Information from a Manchester City Council Executive meeting

So far, Factory has announced two major projects, the first of which is an exhibition from renowned Japanese visual artist Yayoi Kusama. She’s known for her mesmerising infinity mirror rooms, where tickets are hotly in demand at London’s Tate Modern. 

But for Factory’s warehouse space, she’ll be creating what promises to be her largest immersive installation yet. This will form the centrepiece of MIF, launching on 29 June. 

And later in the autumn, the space will host Free Your Mind, a dance adaptation of the Matrix films, curated by director Danny Boyle. The production will bring together internationally-renowned choreographers Boy Blue, designer Es Devlin (whose clients include Beyoncé, Adele and Louis Vuitton), award-winning writer Sabrina Mahfouz, and hundreds of performers who will fill the entire building. 

According to Lister, the space’s unique selling point is not just its capacity to showcase works on a grand scale, but also its ability to bring together different disciplines: from theatre, to visual arts, to music, to poetry.

It is this very collaborative element that underscores Factory’s very name. It’s inspired by a variety of influences, Manchester record label Factory Records perhaps being the most obvious one. In fact, Peter Saville – the graphic designer behind the Haçienda logo and New Order’s Unknown Pleasures album cover – also sits as an artistic advisor for Factory International.

Peter Savile’s work for Factory Records was featured in an exhibition at the Science and Industry Museum in 2021

But while Tony Wilson’s legendary record label remains a crucial part of Manchester’s recent history, Factory hopes to take its legacy to refresh the term in a way that’s bigger than just the label.

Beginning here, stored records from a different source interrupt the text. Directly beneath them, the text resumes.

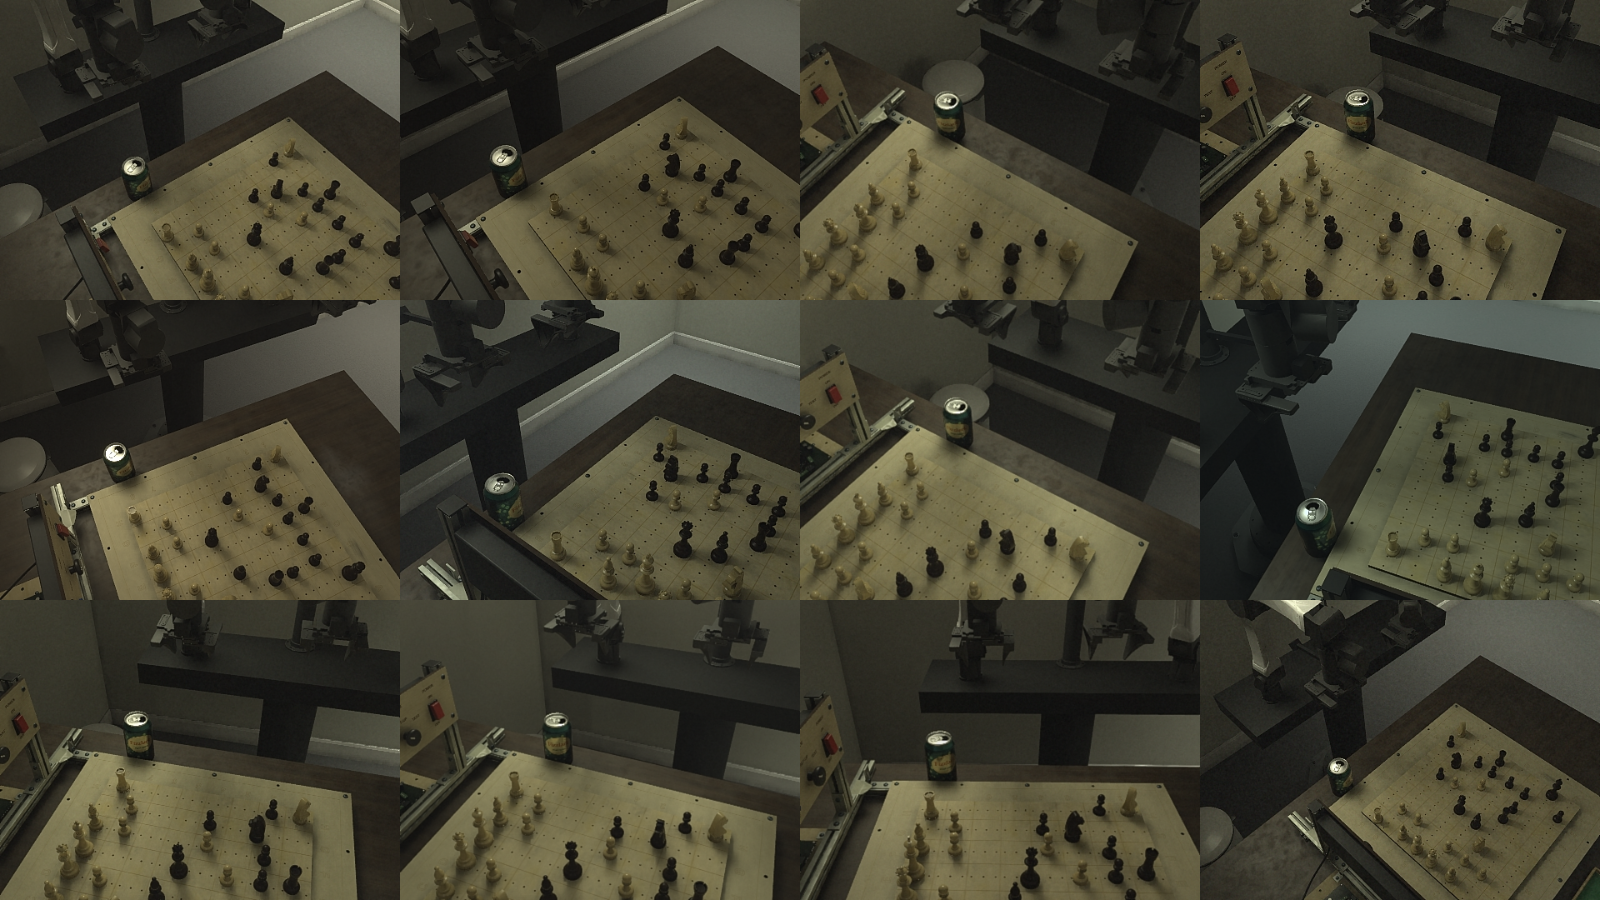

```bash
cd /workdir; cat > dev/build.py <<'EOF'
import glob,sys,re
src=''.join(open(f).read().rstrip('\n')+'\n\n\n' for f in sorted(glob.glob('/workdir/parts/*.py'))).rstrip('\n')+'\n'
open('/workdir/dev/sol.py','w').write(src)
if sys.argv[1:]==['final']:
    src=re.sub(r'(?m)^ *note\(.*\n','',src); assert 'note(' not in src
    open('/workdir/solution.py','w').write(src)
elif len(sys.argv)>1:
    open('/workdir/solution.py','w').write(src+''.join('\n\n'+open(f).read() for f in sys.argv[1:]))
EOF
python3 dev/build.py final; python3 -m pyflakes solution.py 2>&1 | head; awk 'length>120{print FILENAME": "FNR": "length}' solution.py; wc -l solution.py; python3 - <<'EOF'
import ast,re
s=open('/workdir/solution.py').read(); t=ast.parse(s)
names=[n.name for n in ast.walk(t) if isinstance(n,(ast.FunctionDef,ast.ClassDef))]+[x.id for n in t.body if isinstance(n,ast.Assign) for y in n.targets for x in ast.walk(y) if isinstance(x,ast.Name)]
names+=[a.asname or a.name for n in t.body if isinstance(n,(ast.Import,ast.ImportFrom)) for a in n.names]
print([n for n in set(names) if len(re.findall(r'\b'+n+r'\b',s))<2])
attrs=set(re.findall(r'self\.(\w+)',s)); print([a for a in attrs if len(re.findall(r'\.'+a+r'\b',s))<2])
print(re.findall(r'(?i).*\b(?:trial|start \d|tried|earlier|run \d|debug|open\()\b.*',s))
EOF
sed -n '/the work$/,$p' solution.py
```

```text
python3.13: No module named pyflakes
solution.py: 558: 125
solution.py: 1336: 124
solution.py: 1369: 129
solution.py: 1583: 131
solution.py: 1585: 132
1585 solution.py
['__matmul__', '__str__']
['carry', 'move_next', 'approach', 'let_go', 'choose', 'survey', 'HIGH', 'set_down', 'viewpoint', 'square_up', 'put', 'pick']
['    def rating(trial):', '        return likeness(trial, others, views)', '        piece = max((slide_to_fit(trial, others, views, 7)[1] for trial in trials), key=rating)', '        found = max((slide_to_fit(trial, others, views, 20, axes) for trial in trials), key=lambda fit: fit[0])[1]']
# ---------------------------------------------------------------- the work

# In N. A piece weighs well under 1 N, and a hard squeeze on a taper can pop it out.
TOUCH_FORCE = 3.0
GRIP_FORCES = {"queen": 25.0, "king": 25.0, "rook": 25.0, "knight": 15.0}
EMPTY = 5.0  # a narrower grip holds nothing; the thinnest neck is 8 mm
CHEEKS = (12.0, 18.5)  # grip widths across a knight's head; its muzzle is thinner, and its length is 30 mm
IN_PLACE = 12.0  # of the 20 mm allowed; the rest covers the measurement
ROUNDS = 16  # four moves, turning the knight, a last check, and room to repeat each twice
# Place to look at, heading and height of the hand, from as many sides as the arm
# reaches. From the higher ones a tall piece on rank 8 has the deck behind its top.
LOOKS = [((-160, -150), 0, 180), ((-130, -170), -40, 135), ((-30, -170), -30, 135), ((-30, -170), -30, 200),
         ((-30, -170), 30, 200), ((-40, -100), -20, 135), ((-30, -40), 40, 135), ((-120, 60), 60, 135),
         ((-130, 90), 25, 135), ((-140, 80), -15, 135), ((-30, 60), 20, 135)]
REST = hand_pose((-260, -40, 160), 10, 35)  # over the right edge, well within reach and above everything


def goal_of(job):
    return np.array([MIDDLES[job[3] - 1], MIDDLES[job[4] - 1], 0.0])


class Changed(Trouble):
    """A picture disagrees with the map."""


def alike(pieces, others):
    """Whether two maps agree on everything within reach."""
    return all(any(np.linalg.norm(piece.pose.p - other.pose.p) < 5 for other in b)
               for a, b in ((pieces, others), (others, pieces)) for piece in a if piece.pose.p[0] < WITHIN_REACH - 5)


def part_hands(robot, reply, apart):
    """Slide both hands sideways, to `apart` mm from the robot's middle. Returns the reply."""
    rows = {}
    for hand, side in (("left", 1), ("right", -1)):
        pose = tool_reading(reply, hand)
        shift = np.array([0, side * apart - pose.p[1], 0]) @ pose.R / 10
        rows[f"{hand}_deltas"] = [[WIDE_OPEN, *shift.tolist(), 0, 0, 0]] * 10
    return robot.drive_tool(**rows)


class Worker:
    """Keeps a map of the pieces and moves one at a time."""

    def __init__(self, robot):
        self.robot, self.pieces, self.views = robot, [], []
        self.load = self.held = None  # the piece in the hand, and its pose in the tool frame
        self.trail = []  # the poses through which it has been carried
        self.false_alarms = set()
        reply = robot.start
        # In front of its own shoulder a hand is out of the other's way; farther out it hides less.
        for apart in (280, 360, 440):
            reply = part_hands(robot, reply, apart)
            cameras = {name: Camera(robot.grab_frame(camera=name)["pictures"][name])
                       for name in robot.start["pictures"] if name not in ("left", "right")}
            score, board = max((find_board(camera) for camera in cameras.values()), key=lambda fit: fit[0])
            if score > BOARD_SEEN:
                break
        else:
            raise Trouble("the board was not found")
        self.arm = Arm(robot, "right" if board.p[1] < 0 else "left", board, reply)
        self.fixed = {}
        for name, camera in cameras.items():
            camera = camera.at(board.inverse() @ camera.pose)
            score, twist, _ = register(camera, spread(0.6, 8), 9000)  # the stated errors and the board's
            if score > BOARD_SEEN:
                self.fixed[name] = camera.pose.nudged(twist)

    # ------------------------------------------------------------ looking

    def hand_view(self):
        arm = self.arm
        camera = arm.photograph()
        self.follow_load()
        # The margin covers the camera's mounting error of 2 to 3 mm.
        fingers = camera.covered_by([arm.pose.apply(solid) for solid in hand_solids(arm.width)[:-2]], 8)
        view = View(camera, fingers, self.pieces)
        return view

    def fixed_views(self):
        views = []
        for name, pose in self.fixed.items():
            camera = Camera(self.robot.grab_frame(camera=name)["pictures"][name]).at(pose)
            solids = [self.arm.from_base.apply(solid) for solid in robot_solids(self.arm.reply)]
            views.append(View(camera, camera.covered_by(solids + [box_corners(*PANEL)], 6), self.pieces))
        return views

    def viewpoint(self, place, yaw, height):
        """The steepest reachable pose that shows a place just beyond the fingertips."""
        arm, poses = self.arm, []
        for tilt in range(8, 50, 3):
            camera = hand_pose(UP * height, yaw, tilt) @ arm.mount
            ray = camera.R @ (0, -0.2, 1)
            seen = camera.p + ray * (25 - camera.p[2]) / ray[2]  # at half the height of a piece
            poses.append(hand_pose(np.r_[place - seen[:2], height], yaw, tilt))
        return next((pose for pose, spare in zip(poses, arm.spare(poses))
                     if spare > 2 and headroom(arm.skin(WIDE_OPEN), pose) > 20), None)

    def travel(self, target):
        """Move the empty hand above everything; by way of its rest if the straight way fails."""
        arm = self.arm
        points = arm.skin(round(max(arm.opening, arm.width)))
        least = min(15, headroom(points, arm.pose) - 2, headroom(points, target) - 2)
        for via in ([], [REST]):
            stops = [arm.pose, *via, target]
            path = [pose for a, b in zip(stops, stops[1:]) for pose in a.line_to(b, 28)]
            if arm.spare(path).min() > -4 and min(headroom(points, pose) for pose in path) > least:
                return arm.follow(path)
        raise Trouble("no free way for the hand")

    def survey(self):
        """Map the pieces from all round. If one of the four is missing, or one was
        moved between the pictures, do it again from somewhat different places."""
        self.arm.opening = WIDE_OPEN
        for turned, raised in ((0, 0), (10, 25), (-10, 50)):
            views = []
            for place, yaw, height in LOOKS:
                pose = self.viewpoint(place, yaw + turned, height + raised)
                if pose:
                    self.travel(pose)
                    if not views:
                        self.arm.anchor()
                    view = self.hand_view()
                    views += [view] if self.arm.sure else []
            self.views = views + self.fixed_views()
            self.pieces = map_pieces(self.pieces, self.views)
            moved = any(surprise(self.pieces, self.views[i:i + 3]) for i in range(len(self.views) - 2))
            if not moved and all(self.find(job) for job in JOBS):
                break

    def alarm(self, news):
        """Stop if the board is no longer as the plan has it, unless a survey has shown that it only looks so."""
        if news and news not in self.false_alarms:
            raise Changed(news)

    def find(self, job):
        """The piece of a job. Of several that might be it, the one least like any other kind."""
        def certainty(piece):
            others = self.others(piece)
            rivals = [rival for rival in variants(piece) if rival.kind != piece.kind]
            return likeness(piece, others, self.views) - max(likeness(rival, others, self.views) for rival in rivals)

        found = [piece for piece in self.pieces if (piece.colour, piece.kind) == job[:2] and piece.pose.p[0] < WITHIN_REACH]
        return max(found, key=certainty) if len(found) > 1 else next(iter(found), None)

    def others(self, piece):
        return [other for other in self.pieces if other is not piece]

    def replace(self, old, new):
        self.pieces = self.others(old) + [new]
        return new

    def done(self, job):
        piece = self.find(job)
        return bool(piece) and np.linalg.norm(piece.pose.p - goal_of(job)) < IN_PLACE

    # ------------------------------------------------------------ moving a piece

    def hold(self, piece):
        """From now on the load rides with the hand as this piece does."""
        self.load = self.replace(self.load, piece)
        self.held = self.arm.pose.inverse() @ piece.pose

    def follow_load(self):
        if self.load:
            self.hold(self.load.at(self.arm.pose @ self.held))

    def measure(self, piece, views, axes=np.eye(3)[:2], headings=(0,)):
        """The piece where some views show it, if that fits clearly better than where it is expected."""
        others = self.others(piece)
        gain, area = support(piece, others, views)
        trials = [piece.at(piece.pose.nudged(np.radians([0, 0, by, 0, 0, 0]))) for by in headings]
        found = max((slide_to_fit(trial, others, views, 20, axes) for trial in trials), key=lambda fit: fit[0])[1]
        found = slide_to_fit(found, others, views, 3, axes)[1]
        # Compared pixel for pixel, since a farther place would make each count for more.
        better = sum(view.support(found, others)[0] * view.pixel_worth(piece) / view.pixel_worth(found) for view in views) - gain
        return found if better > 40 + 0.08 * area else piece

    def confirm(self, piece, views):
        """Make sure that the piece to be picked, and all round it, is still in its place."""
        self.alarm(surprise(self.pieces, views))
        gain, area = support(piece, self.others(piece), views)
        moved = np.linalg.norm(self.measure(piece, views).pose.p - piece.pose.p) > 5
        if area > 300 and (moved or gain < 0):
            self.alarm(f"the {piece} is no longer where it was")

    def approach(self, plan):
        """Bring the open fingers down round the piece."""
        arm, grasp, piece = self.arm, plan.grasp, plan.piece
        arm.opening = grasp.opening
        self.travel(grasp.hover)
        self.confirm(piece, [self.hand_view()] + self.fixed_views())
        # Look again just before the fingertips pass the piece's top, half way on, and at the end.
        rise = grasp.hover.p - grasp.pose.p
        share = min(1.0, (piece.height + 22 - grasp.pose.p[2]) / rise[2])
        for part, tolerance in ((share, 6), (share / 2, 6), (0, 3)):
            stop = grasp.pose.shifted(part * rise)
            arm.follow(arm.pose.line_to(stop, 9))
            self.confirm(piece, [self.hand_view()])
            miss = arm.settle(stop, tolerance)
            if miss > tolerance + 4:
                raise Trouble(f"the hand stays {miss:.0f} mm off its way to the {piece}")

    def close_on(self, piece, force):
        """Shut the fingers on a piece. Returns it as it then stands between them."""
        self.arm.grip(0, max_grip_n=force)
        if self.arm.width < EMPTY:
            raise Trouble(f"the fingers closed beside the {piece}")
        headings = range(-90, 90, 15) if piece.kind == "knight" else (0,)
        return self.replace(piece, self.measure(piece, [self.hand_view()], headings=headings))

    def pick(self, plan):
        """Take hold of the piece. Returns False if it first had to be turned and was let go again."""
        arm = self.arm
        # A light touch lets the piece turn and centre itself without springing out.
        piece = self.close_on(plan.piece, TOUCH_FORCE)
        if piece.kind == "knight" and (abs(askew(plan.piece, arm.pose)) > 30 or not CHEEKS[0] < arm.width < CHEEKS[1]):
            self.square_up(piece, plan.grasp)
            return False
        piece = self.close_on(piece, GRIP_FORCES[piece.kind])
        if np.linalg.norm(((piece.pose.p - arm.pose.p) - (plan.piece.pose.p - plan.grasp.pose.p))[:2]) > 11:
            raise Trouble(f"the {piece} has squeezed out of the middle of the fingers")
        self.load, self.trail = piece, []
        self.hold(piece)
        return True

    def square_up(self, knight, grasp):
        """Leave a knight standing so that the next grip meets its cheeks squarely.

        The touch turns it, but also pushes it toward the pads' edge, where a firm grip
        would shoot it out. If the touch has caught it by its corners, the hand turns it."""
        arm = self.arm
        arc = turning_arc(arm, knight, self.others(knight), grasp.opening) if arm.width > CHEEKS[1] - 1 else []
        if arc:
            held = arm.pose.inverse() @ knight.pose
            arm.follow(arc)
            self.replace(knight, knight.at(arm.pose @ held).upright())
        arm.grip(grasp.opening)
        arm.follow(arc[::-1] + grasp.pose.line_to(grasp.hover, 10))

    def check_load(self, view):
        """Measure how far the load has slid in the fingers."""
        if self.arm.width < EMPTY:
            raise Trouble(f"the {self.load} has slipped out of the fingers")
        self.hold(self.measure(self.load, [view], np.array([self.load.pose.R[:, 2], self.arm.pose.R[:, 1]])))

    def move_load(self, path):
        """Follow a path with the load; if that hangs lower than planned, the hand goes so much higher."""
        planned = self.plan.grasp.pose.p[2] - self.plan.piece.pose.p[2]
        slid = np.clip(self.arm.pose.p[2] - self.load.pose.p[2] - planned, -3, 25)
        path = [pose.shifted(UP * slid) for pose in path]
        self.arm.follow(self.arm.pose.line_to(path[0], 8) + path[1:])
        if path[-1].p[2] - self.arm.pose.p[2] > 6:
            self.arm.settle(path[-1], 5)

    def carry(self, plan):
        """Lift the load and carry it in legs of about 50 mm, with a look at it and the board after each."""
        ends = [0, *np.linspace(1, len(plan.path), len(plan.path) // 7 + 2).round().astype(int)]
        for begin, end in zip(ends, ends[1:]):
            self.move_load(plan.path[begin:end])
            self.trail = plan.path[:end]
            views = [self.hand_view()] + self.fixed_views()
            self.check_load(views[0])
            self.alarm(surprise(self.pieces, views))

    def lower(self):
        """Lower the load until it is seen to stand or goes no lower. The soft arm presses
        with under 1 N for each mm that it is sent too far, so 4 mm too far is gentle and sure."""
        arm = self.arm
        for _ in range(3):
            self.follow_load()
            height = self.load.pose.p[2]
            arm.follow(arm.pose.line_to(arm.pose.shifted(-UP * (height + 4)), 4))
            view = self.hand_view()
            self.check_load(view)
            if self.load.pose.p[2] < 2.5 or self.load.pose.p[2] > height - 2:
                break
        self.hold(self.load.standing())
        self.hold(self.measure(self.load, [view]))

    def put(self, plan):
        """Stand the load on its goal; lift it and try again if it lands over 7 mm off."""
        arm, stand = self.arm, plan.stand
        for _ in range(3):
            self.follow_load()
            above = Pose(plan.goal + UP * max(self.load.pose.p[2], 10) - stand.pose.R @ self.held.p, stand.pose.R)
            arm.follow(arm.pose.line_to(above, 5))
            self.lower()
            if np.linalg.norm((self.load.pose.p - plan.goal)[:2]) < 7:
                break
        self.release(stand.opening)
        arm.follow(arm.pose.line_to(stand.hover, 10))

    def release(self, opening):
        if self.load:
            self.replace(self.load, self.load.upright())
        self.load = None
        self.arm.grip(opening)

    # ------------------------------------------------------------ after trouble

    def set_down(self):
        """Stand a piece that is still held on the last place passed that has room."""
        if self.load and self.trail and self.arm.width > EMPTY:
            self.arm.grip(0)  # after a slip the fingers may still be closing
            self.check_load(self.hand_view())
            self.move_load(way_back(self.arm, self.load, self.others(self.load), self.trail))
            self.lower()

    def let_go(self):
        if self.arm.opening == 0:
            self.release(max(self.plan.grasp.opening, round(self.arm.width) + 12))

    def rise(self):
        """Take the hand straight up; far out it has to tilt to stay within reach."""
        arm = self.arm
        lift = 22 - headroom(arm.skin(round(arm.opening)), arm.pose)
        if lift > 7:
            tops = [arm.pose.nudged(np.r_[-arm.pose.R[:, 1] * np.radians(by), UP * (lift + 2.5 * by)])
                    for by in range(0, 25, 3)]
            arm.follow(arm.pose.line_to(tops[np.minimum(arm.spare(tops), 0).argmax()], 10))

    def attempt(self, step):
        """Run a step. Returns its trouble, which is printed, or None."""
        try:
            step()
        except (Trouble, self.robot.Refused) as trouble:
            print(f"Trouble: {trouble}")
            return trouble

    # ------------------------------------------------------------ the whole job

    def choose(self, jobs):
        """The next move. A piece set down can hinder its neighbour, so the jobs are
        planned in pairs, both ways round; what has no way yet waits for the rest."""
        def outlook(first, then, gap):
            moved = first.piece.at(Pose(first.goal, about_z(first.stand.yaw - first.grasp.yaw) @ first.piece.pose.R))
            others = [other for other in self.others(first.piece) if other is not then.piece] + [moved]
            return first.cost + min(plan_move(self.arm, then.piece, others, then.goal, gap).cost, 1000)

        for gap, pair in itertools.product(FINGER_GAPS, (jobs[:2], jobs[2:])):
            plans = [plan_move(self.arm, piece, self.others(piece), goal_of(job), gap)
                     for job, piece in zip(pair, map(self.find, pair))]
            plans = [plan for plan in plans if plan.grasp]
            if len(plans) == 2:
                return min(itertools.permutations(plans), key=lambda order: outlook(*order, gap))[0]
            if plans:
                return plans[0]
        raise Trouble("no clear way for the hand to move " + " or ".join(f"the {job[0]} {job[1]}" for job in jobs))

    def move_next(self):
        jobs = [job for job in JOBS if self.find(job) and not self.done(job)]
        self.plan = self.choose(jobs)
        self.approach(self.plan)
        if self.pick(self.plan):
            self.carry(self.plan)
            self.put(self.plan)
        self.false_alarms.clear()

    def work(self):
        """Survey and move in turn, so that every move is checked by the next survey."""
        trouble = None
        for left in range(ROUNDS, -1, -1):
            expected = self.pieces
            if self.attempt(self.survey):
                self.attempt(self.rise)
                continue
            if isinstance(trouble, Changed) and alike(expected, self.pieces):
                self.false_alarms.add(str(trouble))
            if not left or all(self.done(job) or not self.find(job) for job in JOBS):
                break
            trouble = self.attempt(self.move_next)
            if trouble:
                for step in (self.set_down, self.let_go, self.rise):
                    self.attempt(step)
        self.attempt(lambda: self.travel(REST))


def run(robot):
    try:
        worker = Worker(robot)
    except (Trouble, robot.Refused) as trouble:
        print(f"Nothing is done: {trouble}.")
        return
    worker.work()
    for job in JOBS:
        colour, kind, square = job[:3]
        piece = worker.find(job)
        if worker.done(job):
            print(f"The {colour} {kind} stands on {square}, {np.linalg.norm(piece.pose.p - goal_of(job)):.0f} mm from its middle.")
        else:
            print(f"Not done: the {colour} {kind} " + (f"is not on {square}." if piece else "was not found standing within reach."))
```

“Andy Warhol’s Factory in the States is a big influence,” explains Lister, influenced by “the idea of a house where creatives are free to be who they are and express themselves in all these beautiful ways”.

It’s also, perhaps most poignantly, a nod to Manchester’s industrial past, as a hive of creation and invention. Factory is the latest in a long line of spaces in Manchester where work is made and taken all around the world. For evidence of this, one need look no further than the very foundations upon which the building stands. 

Lying on the bank of the River Irwell – a space which for years had been largely untrodden – Factory stands at the heart of the new Enterprise City, the new commercial district in the city centre. The product of the developers behind Spinningfields, this is shaping up to be a vibrant hub of commerce and creativity. It’s home to a host of swanky new office buildings like the ABC and Bonded Warehouse, and later this year it will be joined by esteemed members’ club Soho House. 

This plot sits on what used to be Granada Studios, but even before that, this area had a huge life of its own as a trading centre with markets and warehouses. Below is a map of the area, with an overview of its past, present and future.

Now, the site reflects Manchester’s new industrial revolution as a buzzing centre for technology and innovation. Andrew Hirst is the owner of a tech-based business which moved from the Northern Quarter to Enterprise City in 2021.

“We as a business need to change and grow up and moving here helped with that,” he said.

The lights, it seems, are just the beginning.